By Prof. Shai Efrati MD, Director of The Sagol Center for Hyperbaric Medicine and Research and by Prof. Rachel Lev-Wiesel chair of The Emili Sagol CAT Research Center, The Sagol Lab for Children at Risk, University of Haifa
Fibromyalgia syndrome, a chronic pain condition characterized by widespread pain, fatigue and cognitive issues, impacts a large portion of the population. The syndrome’s effect on people’s lives is severe, limiting the ability of sufferers to engage in everyday activity. Effecting an estimate of 2-5% of the world, 75-90% of patients are female. While the exact cause of fibromyalgia is inconclusive, science today suggests that fibromyalgia stems from an increase in the transmission and processing of pain within the central nervous system.

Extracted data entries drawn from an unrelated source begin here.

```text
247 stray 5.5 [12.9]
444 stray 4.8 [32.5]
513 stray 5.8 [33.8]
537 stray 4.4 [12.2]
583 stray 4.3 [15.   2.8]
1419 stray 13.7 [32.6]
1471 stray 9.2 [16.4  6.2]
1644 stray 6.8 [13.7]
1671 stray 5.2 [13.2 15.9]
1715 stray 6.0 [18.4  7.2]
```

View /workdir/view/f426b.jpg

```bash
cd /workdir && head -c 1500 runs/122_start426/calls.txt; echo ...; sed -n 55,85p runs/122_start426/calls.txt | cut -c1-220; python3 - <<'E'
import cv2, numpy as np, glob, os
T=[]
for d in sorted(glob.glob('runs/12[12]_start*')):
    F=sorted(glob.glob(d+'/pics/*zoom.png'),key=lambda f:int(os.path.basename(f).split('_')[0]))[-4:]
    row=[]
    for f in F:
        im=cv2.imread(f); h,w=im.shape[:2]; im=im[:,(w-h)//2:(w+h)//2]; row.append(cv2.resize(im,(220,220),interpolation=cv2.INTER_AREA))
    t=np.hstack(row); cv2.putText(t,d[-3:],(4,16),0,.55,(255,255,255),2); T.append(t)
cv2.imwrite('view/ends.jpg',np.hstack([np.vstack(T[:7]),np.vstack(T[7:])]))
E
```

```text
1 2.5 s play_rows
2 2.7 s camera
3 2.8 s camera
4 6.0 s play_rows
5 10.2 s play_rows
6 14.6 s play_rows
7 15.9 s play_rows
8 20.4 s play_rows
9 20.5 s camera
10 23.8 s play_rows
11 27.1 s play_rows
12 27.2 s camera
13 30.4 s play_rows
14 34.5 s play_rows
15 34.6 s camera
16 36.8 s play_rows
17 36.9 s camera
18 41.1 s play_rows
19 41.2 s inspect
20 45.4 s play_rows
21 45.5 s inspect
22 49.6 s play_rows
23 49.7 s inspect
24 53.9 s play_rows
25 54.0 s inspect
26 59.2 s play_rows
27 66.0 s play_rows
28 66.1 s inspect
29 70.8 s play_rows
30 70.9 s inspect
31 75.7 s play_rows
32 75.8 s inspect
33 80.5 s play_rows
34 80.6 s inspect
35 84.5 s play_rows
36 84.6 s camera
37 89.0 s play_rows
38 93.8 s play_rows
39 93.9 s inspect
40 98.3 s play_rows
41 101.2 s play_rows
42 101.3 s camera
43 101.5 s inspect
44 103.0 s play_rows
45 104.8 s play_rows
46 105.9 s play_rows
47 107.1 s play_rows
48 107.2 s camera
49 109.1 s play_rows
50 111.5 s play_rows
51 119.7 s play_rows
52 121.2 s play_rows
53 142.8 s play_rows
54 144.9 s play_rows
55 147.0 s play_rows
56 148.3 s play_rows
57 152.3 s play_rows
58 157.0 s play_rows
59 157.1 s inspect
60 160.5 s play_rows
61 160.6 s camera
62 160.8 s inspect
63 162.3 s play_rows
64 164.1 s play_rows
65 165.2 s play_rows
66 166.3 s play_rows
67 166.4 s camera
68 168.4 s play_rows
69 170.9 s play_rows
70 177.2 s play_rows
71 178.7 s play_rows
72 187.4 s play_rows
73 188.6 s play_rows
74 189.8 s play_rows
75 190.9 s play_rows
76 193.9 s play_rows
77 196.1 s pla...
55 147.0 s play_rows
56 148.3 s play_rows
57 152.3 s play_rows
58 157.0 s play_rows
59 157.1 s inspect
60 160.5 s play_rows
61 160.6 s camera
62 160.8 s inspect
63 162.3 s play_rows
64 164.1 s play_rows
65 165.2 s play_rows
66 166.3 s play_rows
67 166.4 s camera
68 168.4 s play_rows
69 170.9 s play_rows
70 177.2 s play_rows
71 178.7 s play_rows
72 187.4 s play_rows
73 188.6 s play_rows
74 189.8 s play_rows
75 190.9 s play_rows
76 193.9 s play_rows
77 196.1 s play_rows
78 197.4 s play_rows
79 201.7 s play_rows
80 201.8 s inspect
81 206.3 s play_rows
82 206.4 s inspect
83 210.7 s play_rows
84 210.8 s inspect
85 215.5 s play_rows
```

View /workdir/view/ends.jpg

Prof. Efrati, MD: “Through my work as Director of The Sagol Center for Hyperbaric Medicine and Research, I have spent years conducting research on the effect of Hyperbaric Oxygen Therapy (HBOT) on wounds. At the beginning I was focused on physical wounds, and over time, we discovered HBOT’s ability to heal certain types of damaged brain tissue, treating traumatic brain injuries and post stroke-patients. Most recently, based on clinical observation we had on fibromyalgia patients being treated for other indications, we have initiated an ongoing research program on central pain syndrome, also known as fibromyalgia. While researchers have been inconclusive on the causes of fibromyalgia, among possible risk factors is an emotionally or physically traumatic event.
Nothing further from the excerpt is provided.